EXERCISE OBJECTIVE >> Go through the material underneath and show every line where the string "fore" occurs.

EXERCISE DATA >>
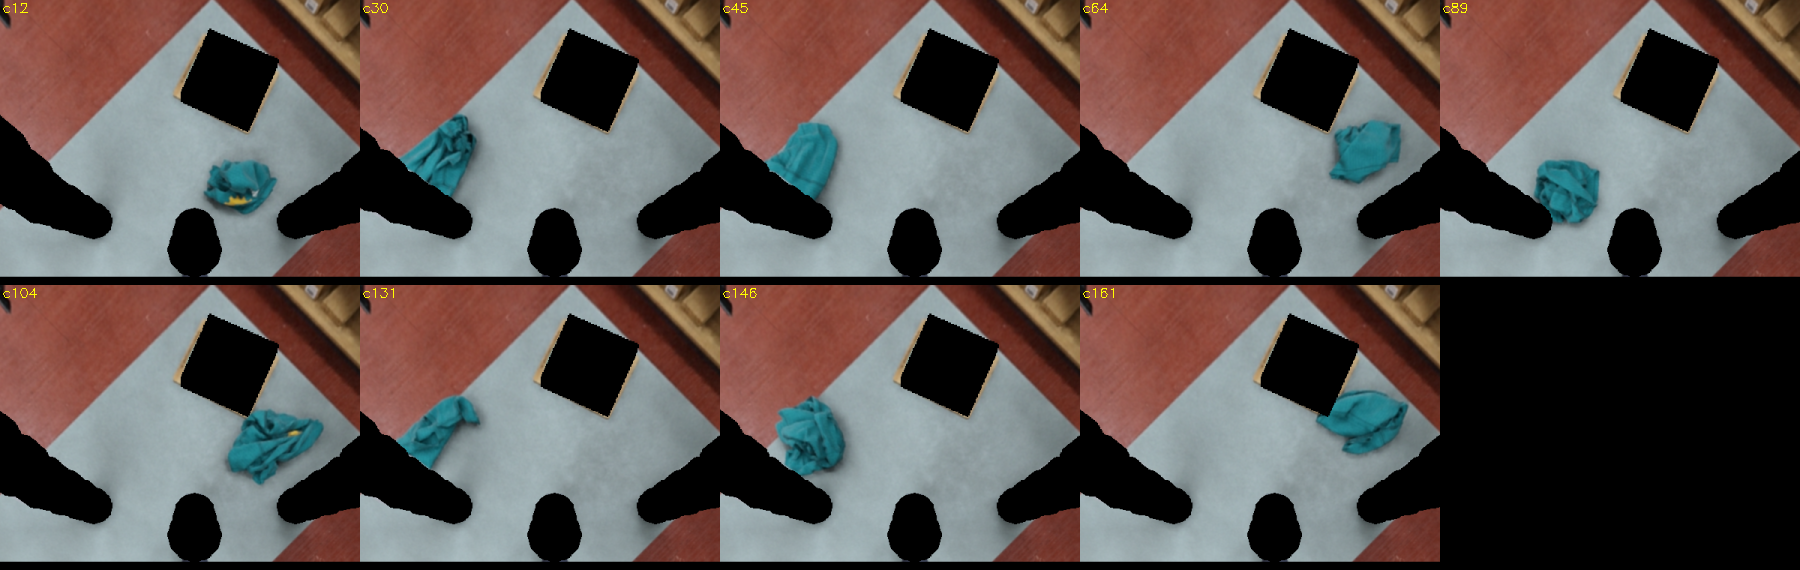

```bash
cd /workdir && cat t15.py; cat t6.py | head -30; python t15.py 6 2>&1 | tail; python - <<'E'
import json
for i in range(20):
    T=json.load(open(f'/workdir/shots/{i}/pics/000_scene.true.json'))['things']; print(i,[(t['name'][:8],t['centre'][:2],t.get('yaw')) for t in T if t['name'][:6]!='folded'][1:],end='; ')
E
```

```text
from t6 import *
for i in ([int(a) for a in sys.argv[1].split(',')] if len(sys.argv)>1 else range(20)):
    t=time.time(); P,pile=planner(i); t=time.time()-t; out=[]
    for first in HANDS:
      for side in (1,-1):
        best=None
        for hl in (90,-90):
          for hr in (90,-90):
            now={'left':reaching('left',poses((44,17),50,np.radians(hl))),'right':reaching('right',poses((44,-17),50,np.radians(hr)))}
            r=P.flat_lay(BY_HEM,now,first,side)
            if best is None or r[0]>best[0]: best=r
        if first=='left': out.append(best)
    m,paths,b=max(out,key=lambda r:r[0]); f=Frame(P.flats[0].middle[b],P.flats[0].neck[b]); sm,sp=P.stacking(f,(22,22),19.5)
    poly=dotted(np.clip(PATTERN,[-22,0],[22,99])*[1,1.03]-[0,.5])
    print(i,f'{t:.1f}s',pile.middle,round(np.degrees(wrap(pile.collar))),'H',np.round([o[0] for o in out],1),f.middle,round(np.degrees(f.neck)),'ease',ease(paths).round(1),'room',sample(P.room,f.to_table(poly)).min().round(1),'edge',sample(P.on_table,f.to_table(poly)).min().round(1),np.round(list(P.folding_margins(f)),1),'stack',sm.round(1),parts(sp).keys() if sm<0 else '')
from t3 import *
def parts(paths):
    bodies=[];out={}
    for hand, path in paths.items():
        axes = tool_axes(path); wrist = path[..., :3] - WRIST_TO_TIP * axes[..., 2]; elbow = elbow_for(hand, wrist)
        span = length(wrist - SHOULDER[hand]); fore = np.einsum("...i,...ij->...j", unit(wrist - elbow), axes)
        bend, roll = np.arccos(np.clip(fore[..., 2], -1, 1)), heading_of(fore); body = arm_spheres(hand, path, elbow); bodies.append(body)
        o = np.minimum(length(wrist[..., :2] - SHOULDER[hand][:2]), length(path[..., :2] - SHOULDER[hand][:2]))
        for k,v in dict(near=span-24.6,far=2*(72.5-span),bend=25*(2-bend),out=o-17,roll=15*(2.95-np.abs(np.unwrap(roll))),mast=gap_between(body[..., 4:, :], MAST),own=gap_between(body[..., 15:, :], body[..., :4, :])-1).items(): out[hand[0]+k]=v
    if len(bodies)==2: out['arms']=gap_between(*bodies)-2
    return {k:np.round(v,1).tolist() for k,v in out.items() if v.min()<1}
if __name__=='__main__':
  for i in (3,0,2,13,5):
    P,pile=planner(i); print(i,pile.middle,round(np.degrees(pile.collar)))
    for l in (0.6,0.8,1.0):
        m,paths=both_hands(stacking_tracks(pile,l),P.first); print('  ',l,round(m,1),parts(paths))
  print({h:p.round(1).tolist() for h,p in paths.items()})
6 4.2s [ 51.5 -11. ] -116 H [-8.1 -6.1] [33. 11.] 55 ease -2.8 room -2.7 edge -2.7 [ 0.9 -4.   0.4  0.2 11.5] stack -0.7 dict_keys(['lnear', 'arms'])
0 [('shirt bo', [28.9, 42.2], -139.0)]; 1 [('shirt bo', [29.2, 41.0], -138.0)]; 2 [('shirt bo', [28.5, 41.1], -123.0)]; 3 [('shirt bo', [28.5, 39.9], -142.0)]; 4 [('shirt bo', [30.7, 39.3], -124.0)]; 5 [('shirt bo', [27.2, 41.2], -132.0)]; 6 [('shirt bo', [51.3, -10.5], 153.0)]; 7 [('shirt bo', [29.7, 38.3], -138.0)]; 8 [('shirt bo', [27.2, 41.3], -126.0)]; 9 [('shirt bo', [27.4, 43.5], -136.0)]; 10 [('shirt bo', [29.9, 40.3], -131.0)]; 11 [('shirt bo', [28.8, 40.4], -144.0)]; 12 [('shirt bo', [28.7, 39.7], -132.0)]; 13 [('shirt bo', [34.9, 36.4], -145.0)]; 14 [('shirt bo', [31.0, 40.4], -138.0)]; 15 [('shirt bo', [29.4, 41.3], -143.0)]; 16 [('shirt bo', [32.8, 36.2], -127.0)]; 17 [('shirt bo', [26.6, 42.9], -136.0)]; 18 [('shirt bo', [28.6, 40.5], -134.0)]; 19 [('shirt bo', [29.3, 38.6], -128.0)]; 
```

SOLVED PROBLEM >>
        span = length(wrist - SHOULDER[hand]); fore = np.einsum("...i,...ij->...j", unit(wrist - elbow), axes)
        bend, roll = np.arccos(np.clip(fore[..., 2], -1, 1)), heading_of(fore); body = arm_spheres(hand, path, elbow); bodies.append(body)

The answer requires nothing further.